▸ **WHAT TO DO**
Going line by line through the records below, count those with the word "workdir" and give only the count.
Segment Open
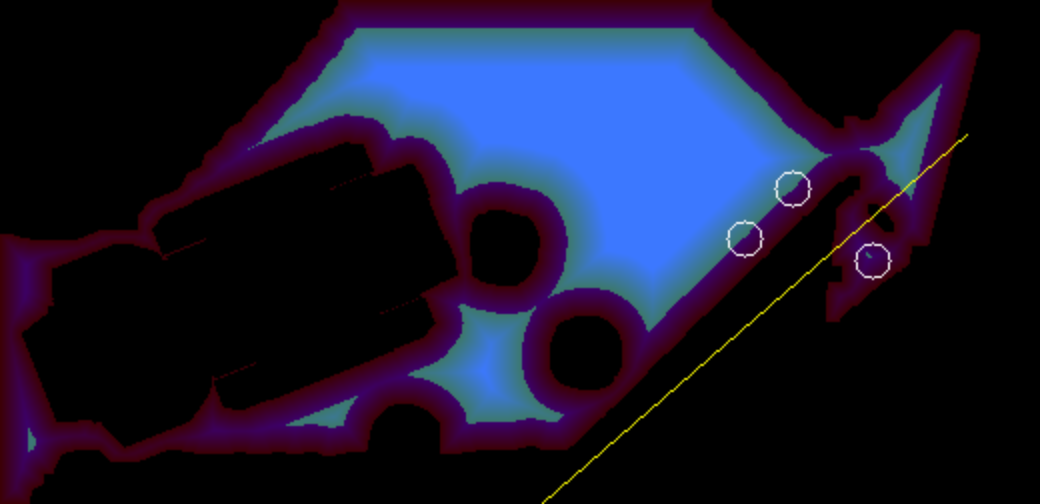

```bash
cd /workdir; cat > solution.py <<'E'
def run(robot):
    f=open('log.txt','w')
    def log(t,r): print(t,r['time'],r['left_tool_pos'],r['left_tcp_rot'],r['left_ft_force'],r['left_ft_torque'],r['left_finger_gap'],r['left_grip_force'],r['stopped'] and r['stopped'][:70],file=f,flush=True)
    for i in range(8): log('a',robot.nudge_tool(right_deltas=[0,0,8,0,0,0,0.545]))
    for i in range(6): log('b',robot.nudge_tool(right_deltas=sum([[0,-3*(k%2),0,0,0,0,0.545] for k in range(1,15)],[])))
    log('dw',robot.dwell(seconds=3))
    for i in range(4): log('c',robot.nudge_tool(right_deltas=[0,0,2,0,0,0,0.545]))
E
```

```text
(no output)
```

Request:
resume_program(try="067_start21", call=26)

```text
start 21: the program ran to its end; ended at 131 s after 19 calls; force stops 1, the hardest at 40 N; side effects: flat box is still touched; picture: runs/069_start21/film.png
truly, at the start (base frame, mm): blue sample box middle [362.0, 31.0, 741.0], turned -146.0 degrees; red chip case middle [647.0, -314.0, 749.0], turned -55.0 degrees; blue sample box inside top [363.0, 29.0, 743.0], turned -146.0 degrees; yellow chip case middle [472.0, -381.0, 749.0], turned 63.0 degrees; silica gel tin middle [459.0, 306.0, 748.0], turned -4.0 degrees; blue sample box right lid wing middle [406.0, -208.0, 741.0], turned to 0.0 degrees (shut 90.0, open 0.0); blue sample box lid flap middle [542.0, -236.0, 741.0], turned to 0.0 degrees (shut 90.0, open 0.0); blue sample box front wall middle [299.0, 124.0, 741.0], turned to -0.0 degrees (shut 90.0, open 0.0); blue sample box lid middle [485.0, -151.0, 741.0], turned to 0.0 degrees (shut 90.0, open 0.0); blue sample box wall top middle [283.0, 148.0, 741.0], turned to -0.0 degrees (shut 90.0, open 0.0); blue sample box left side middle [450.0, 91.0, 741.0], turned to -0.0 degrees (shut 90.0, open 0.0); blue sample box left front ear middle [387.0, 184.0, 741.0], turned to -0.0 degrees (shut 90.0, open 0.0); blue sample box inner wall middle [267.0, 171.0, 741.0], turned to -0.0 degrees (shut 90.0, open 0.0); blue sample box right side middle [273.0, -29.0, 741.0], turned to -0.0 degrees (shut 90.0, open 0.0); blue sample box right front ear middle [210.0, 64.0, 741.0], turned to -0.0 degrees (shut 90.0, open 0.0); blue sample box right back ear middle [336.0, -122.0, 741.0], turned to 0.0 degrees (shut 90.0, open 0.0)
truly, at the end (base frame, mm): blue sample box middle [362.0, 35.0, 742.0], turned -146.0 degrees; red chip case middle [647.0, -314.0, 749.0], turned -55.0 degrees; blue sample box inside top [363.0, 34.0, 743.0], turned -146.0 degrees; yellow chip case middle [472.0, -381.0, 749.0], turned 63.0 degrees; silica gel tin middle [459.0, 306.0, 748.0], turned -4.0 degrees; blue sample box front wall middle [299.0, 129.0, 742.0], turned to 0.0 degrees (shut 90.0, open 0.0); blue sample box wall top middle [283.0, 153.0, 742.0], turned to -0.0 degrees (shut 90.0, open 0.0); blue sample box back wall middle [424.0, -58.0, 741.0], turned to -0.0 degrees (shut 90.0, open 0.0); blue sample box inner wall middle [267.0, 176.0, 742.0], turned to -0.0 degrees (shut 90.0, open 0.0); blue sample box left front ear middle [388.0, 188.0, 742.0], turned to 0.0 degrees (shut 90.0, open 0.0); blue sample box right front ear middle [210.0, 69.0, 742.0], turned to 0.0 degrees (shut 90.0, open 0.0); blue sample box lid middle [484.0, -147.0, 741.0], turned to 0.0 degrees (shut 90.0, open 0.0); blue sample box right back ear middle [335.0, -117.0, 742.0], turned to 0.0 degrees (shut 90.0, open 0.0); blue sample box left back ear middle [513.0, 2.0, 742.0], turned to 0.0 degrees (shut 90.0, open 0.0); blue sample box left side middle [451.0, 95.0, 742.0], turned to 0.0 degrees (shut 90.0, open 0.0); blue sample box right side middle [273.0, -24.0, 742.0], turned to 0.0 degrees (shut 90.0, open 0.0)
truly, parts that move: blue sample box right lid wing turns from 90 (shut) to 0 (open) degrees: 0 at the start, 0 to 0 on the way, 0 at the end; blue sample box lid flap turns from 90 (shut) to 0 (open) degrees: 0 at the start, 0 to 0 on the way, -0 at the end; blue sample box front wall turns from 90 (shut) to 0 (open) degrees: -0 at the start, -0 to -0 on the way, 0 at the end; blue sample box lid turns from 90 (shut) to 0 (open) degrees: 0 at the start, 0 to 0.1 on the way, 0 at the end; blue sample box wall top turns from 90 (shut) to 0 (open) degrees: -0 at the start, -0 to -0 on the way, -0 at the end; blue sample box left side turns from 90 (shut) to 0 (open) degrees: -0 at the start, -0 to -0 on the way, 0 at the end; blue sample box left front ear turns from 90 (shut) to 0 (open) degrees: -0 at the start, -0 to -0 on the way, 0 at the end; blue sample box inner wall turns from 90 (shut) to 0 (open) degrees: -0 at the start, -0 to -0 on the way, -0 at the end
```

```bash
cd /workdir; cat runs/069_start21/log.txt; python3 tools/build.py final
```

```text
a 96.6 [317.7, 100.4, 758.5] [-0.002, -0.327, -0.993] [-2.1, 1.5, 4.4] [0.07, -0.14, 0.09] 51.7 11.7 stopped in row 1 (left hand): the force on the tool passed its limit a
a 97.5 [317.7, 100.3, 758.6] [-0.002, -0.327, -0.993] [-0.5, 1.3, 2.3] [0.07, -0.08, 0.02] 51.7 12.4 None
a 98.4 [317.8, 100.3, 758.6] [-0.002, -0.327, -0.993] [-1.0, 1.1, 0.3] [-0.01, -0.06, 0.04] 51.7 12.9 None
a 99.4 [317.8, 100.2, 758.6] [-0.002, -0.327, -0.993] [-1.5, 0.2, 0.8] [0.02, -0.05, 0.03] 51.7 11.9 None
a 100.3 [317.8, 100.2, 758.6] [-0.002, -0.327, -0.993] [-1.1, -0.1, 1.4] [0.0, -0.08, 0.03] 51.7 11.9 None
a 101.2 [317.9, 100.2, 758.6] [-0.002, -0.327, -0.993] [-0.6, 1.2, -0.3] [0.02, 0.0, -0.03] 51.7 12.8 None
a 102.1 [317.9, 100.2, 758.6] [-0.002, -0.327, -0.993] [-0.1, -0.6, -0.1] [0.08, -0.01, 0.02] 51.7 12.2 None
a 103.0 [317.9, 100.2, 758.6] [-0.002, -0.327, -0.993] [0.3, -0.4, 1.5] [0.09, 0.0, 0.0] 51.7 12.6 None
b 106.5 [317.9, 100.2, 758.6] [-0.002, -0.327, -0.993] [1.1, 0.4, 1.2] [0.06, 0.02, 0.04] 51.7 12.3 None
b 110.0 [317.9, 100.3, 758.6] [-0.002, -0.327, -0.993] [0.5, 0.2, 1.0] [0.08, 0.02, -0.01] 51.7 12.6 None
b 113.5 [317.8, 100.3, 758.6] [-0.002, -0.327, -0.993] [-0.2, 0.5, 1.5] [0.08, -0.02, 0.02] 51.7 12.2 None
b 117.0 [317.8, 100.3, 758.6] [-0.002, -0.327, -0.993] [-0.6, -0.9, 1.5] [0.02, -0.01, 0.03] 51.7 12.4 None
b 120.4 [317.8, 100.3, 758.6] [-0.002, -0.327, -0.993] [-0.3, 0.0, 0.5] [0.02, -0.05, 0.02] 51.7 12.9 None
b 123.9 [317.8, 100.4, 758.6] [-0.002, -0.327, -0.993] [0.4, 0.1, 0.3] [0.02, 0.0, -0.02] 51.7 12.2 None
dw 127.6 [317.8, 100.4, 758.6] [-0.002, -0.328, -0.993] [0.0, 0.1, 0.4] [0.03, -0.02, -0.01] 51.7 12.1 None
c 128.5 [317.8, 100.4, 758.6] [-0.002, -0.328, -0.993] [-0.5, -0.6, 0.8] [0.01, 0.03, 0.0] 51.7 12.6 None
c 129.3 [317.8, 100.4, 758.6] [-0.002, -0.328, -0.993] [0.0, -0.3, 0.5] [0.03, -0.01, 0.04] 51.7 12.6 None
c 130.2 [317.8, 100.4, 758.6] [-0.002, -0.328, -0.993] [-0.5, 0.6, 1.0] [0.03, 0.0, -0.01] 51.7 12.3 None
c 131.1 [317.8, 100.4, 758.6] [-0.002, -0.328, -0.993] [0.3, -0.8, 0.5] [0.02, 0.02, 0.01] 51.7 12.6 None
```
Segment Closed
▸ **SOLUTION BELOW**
2